The Department of Defense and the National School Lunch Program:
This is not the first time that the Department of Defense (DoD) has sounded an alarm about the endangered health of our nation’s youth. In fact, it was the testimony of Major General Lewis B. Hershey, then head of the U.S. Selective Service Administration, and work with the U.S. Department of Agriculture (USDA) that won passage of legislation that inaugurated the national school lunch program in 1946 (2). Individual states and the USDA had first responded in the early 1930s to the growing problem of malnutrition, largely a result of food shortages and distribution problems during the Great Depression, by establishing regional school breakfast and lunch programs (3). However, these programs declined during WWII, and by 1946, the DoD reported that a shocking four in five Americans were unfit for military service, the primary cause being malnutrition. In signing the Richard B. Russell National School Lunch Program legislation, President Harry Truman commented that “In the long view, no nation is healthier than its children, or more prosperous than its farmers.” America’s youth, regardless of family income, were assured at least one healthy meal a day, and farmers were guaranteed a substantial market for their commodities. Except for an austere cost-cutting downturn in funding in the 1980s (older ASPB members may recall when ketchup was declared to be a vegetable…), the program has grown steadily to the point at which it now gives 31 million children a daily meal.
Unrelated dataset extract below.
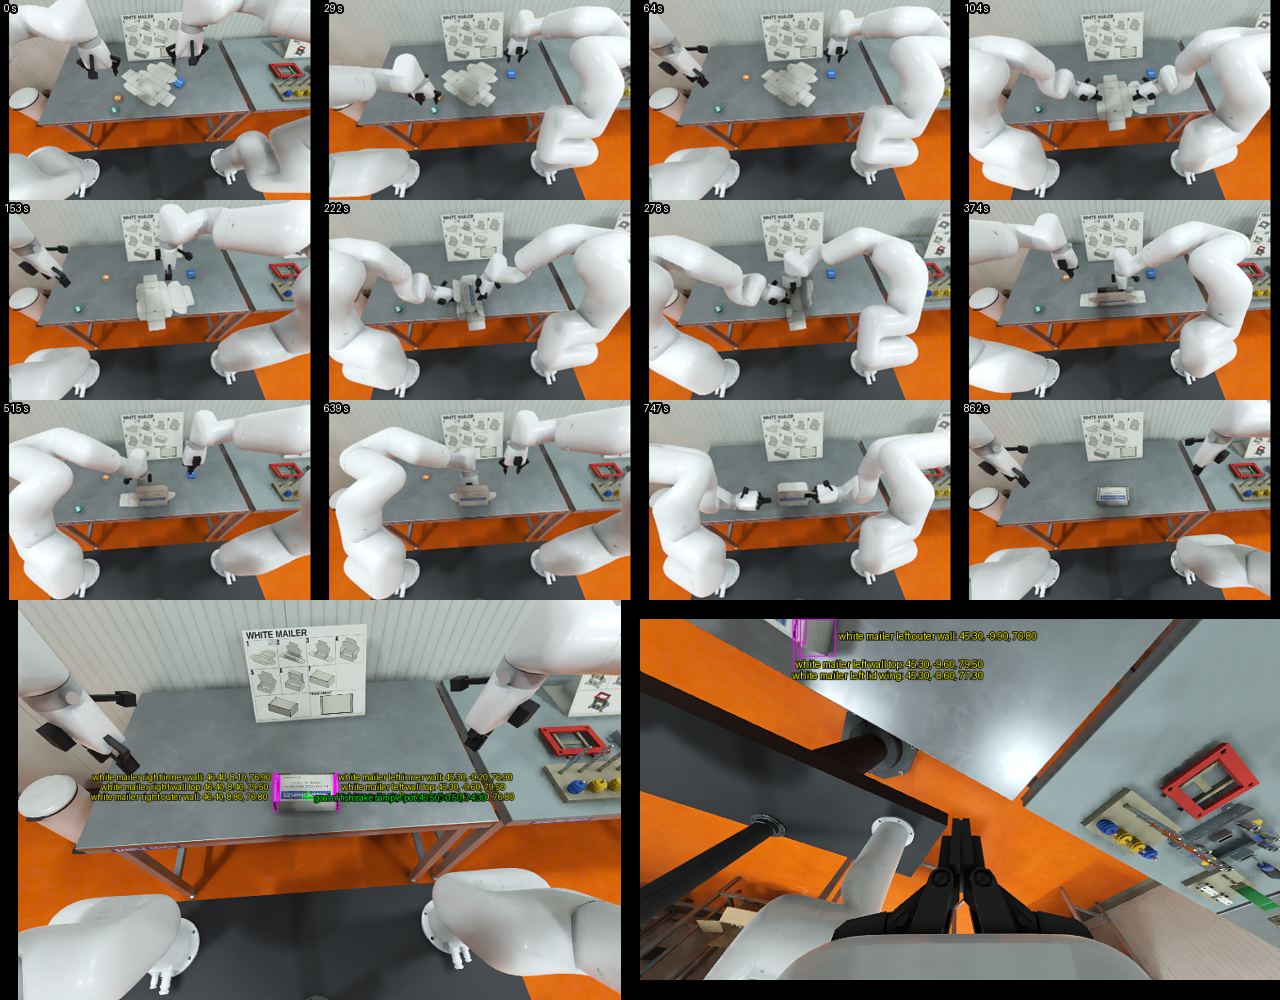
I'm quite sure the wingnuts above would look at what's in that link and only focus on the problem with obese children now that was the initial point of discussion in the post, and use it to claim it means they don't need any help, rather than acknowledging it means all they have access to is cheap, unhealthy, fattening fast food and that something needs to be done about that as well.
Conservatives have been using race baiting and trying to pit working Americans against each other with language like what was used in the segment above and paint African Americans as lazy, welfare collecting bums who just want to mooch off of the government for decades. They don't even seem to be concerned about throwing out the dog whistles these days and are just demonizing everyone now. It's quite astounding just how much of the electorate they're willing to turn off and piss off if enough people actually had a chance to watch this garbage and the hundreds of segments just like it Fox churns out every week.
Republicans like Mitt Romney and Paul Ryan are basically saying the same thing Hoenig did here with their goal of destroying our social safety nets. They're just a little more subtle about it.